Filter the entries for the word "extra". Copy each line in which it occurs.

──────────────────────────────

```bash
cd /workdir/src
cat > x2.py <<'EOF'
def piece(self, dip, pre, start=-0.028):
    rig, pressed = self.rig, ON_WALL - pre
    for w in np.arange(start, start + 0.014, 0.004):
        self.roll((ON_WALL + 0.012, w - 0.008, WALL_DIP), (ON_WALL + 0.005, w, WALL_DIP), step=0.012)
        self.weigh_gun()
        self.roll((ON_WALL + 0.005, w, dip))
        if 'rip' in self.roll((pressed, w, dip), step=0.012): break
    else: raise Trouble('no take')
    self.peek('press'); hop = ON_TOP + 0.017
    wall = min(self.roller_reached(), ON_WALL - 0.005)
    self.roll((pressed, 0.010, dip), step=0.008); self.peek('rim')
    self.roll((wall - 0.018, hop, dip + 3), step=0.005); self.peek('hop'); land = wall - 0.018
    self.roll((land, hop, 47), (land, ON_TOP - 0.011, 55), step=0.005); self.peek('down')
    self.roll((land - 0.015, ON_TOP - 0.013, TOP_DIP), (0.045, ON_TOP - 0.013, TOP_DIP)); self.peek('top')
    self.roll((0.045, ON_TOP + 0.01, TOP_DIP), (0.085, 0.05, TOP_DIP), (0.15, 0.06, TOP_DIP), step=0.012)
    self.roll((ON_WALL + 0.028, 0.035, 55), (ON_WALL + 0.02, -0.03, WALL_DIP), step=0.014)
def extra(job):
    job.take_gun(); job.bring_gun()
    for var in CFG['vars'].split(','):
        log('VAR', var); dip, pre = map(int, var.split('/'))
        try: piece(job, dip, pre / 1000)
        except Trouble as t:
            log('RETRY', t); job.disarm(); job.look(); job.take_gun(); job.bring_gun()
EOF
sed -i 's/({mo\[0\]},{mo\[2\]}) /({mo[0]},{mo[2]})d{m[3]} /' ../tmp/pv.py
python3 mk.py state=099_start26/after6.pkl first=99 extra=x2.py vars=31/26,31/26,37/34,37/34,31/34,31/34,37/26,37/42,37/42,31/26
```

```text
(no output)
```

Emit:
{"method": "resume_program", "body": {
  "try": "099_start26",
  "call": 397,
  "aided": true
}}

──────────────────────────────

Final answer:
def extra(job):
python3 mk.py state=099_start26/after6.pkl first=99 extra=x2.py vars=31/26,31/26,37/34,37/34,31/34,31/34,37/26,37/42,37/42,31/26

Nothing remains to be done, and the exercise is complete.